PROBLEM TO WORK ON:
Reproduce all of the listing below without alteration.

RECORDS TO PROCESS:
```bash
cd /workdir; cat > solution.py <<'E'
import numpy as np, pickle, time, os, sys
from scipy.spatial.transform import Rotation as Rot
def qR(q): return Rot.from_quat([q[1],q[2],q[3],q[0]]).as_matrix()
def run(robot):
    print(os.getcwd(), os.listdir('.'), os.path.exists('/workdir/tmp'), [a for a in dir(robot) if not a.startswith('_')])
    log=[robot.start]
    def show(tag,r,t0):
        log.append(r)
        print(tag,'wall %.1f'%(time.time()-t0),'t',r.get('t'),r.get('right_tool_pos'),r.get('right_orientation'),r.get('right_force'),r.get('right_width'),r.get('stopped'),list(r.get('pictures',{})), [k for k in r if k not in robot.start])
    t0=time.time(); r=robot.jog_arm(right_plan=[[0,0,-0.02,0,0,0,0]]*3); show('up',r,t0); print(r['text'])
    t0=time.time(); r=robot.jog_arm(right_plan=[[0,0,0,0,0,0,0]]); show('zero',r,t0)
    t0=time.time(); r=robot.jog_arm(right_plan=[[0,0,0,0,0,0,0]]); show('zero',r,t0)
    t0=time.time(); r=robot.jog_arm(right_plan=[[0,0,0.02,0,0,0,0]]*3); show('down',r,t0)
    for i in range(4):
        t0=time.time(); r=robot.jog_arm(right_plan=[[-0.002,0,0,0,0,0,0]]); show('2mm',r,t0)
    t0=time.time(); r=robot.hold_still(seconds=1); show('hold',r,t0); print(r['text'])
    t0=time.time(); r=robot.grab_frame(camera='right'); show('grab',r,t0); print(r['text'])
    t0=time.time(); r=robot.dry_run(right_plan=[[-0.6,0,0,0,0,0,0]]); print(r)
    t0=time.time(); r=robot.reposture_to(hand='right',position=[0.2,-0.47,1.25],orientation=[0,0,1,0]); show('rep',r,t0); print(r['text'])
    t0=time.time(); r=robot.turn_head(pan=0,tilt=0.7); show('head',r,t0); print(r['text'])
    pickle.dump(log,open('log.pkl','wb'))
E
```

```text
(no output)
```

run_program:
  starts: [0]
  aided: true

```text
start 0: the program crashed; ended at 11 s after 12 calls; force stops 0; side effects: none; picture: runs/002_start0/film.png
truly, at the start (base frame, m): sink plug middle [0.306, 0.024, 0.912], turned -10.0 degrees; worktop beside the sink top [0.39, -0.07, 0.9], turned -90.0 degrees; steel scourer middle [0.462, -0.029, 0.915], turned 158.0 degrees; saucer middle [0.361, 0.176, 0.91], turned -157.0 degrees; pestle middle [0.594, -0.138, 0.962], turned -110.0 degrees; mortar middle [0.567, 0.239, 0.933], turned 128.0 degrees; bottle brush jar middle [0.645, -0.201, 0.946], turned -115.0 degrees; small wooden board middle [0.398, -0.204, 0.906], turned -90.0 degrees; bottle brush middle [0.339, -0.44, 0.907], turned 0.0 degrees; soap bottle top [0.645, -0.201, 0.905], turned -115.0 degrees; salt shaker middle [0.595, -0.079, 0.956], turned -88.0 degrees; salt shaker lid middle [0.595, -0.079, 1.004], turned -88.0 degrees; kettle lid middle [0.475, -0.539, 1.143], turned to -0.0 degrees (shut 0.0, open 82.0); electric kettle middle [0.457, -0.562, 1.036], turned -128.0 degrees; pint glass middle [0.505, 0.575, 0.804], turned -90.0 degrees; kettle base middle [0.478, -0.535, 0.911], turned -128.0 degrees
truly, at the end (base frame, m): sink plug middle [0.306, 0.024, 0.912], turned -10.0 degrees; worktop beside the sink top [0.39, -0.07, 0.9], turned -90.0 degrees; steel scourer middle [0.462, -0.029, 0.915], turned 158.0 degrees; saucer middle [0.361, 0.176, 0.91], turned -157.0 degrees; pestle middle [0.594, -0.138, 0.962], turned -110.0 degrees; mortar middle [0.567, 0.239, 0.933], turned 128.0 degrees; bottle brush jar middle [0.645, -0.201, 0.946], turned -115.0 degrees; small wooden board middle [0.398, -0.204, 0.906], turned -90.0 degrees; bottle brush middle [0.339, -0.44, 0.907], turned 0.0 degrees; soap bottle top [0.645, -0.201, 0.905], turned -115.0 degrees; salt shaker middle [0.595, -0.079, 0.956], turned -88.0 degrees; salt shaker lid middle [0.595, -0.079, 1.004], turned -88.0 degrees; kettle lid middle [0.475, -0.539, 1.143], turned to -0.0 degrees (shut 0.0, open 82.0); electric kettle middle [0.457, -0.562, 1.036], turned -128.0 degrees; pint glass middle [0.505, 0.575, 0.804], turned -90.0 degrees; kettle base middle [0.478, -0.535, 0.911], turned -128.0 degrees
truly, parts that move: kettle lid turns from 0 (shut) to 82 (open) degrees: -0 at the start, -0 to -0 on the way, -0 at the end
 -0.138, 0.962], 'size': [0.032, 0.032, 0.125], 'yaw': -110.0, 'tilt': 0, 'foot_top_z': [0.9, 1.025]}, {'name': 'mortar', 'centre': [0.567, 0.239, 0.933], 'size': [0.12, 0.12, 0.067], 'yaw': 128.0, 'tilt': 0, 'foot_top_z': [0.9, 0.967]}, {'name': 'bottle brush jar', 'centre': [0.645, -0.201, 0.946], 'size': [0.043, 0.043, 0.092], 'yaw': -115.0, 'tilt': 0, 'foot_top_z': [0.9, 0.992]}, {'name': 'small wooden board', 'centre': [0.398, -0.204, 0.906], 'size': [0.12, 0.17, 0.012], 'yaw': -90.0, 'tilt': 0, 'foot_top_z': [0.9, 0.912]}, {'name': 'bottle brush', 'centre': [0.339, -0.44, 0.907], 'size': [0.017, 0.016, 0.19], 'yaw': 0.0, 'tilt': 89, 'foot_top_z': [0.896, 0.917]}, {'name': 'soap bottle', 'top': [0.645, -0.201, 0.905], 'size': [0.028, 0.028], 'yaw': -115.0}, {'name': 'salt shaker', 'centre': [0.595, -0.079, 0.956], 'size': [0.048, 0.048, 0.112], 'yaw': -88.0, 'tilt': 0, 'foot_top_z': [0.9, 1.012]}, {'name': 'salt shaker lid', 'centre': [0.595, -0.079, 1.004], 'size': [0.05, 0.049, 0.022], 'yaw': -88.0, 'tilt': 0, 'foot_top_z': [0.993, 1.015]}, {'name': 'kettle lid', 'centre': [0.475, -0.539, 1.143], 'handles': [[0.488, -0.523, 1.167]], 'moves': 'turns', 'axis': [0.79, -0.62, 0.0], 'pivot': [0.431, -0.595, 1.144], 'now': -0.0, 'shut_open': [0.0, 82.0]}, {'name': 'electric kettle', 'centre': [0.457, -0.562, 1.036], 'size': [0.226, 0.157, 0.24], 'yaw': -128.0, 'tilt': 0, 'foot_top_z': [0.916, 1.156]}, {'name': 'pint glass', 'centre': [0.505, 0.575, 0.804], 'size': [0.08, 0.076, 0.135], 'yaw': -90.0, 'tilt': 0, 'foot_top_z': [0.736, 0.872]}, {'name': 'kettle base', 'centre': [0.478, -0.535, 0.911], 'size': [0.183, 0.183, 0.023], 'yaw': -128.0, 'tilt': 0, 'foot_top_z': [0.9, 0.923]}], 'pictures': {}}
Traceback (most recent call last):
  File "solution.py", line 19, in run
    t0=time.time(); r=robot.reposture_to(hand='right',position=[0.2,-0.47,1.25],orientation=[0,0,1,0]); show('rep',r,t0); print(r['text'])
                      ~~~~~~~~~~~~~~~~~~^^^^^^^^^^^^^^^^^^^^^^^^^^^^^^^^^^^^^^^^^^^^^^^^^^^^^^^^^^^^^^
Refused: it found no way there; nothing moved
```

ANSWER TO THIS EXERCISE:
```bash
cd /workdir; cat > solution.py <<'E'
import numpy as np, pickle, time, os, sys
from scipy.spatial.transform import Rotation as Rot
def qR(q): return Rot.from_quat([q[1],q[2],q[3],q[0]]).as_matrix()
def run(robot):
    print(os.getcwd(), os.listdir('.'), os.path.exists('/workdir/tmp'), [a for a in dir(robot) if not a.startswith('_')])
    log=[robot.start]
    def show(tag,r,t0):
        log.append(r)
        print(tag,'wall %.1f'%(time.time()-t0),'t',r.get('t'),r.get('right_tool_pos'),r.get('right_orientation'),r.get('right_force'),r.get('right_width'),r.get('stopped'),list(r.get('pictures',{})), [k for k in r if k not in robot.start])
    t0=time.time(); r=robot.jog_arm(right_plan=[[0,0,-0.02,0,0,0,0]]*3); show('up',r,t0); print(r['text'])
    t0=time.time(); r=robot.jog_arm(right_plan=[[0,0,0,0,0,0,0]]); show('zero',r,t0)
    t0=time.time(); r=robot.jog_arm(right_plan=[[0,0,0,0,0,0,0]]); show('zero',r,t0)
    t0=time.time(); r=robot.jog_arm(right_plan=[[0,0,0.02,0,0,0,0]]*3); show('down',r,t0)
    for i in range(4):
        t0=time.time(); r=robot.jog_arm(right_plan=[[-0.002,0,0,0,0,0,0]]); show('2mm',r,t0)
    t0=time.time(); r=robot.hold_still(seconds=1); show('hold',r,t0); print(r['text'])
    t0=time.time(); r=robot.grab_frame(camera='right'); show('grab',r,t0); print(r['text'])
    t0=time.time(); r=robot.dry_run(right_plan=[[-0.6,0,0,0,0,0,0]]); print(r)
    t0=time.time(); r=robot.reposture_to(hand='right',position=[0.2,-0.47,1.25],orientation=[0,0,1,0]); show('rep',r,t0); print(r['text'])
    t0=time.time(); r=robot.turn_head(pan=0,tilt=0.7); show('head',r,t0); print(r['text'])
    pickle.dump(log,open('log.pkl','wb'))
E
```

```text
(no output)
```

run_program:
  starts: [0]
  aided: true

```text
start 0: the program crashed; ended at 11 s after 12 calls; force stops 0; side effects: none; picture: runs/002_start0/film.png
truly, at the start (base frame, m): sink plug middle [0.306, 0.024, 0.912], turned -10.0 degrees; worktop beside the sink top [0.39, -0.07, 0.9], turned -90.0 degrees; steel scourer middle [0.462, -0.029, 0.915], turned 158.0 degrees; saucer middle [0.361, 0.176, 0.91], turned -157.0 degrees; pestle middle [0.594, -0.138, 0.962], turned -110.0 degrees; mortar middle [0.567, 0.239, 0.933], turned 128.0 degrees; bottle brush jar middle [0.645, -0.201, 0.946], turned -115.0 degrees; small wooden board middle [0.398, -0.204, 0.906], turned -90.0 degrees; bottle brush middle [0.339, -0.44, 0.907], turned 0.0 degrees; soap bottle top [0.645, -0.201, 0.905], turned -115.0 degrees; salt shaker middle [0.595, -0.079, 0.956], turned -88.0 degrees; salt shaker lid middle [0.595, -0.079, 1.004], turned -88.0 degrees; kettle lid middle [0.475, -0.539, 1.143], turned to -0.0 degrees (shut 0.0, open 82.0); electric kettle middle [0.457, -0.562, 1.036], turned -128.0 degrees; pint glass middle [0.505, 0.575, 0.804], turned -90.0 degrees; kettle base middle [0.478, -0.535, 0.911], turned -128.0 degrees
truly, at the end (base frame, m): sink plug middle [0.306, 0.024, 0.912], turned -10.0 degrees; worktop beside the sink top [0.39, -0.07, 0.9], turned -90.0 degrees; steel scourer middle [0.462, -0.029, 0.915], turned 158.0 degrees; saucer middle [0.361, 0.176, 0.91], turned -157.0 degrees; pestle middle [0.594, -0.138, 0.962], turned -110.0 degrees; mortar middle [0.567, 0.239, 0.933], turned 128.0 degrees; bottle brush jar middle [0.645, -0.201, 0.946], turned -115.0 degrees; small wooden board middle [0.398, -0.204, 0.906], turned -90.0 degrees; bottle brush middle [0.339, -0.44, 0.907], turned 0.0 degrees; soap bottle top [0.645, -0.201, 0.905], turned -115.0 degrees; salt shaker middle [0.595, -0.079, 0.956], turned -88.0 degrees; salt shaker lid middle [0.595, -0.079, 1.004], turned -88.0 degrees; kettle lid middle [0.475, -0.539, 1.143], turned to -0.0 degrees (shut 0.0, open 82.0); electric kettle middle [0.457, -0.562, 1.036], turned -128.0 degrees; pint glass middle [0.505, 0.575, 0.804], turned -90.0 degrees; kettle base middle [0.478, -0.535, 0.911], turned -128.0 degrees
truly, parts that move: kettle lid turns from 0 (shut) to 82 (open) degrees: -0 at the start, -0 to -0 on the way, -0 at the end
 -0.138, 0.962], 'size': [0.032, 0.032, 0.125], 'yaw': -110.0, 'tilt': 0, 'foot_top_z': [0.9, 1.025]}, {'name': 'mortar', 'centre': [0.567, 0.239, 0.933], 'size': [0.12, 0.12, 0.067], 'yaw': 128.0, 'tilt': 0, 'foot_top_z': [0.9, 0.967]}, {'name': 'bottle brush jar', 'centre': [0.645, -0.201, 0.946], 'size': [0.043, 0.043, 0.092], 'yaw': -115.0, 'tilt': 0, 'foot_top_z': [0.9, 0.992]}, {'name': 'small wooden board', 'centre': [0.398, -0.204, 0.906], 'size': [0.12, 0.17, 0.012], 'yaw': -90.0, 'tilt': 0, 'foot_top_z': [0.9, 0.912]}, {'name': 'bottle brush', 'centre': [0.339, -0.44, 0.907], 'size': [0.017, 0.016, 0.19], 'yaw': 0.0, 'tilt': 89, 'foot_top_z': [0.896, 0.917]}, {'name': 'soap bottle', 'top': [0.645, -0.201, 0.905], 'size': [0.028, 0.028], 'yaw': -115.0}, {'name': 'salt shaker', 'centre': [0.595, -0.079, 0.956], 'size': [0.048, 0.048, 0.112], 'yaw': -88.0, 'tilt': 0, 'foot_top_z': [0.9, 1.012]}, {'name': 'salt shaker lid', 'centre': [0.595, -0.079, 1.004], 'size': [0.05, 0.049, 0.022], 'yaw': -88.0, 'tilt': 0, 'foot_top_z': [0.993, 1.015]}, {'name': 'kettle lid', 'centre': [0.475, -0.539, 1.143], 'handles': [[0.488, -0.523, 1.167]], 'moves': 'turns', 'axis': [0.79, -0.62, 0.0], 'pivot': [0.431, -0.595, 1.144], 'now': -0.0, 'shut_open': [0.0, 82.0]}, {'name': 'electric kettle', 'centre': [0.457, -0.562, 1.036], 'size': [0.226, 0.157, 0.24], 'yaw': -128.0, 'tilt': 0, 'foot_top_z': [0.916, 1.156]}, {'name': 'pint glass', 'centre': [0.505, 0.575, 0.804], 'size': [0.08, 0.076, 0.135], 'yaw': -90.0, 'tilt': 0, 'foot_top_z': [0.736, 0.872]}, {'name': 'kettle base', 'centre': [0.478, -0.535, 0.911], 'size': [0.183, 0.183, 0.023], 'yaw': -128.0, 'tilt': 0, 'foot_top_z': [0.9, 0.923]}], 'pictures': {}}
Traceback (most recent call last):
  File "solution.py", line 19, in run
    t0=time.time(); r=robot.reposture_to(hand='right',position=[0.2,-0.47,1.25],orientation=[0,0,1,0]); show('rep',r,t0); print(r['text'])
                      ~~~~~~~~~~~~~~~~~~^^^^^^^^^^^^^^^^^^^^^^^^^^^^^^^^^^^^^^^^^^^^^^^^^^^^^^^^^^^^^^
Refused: it found no way there; nothing moved
```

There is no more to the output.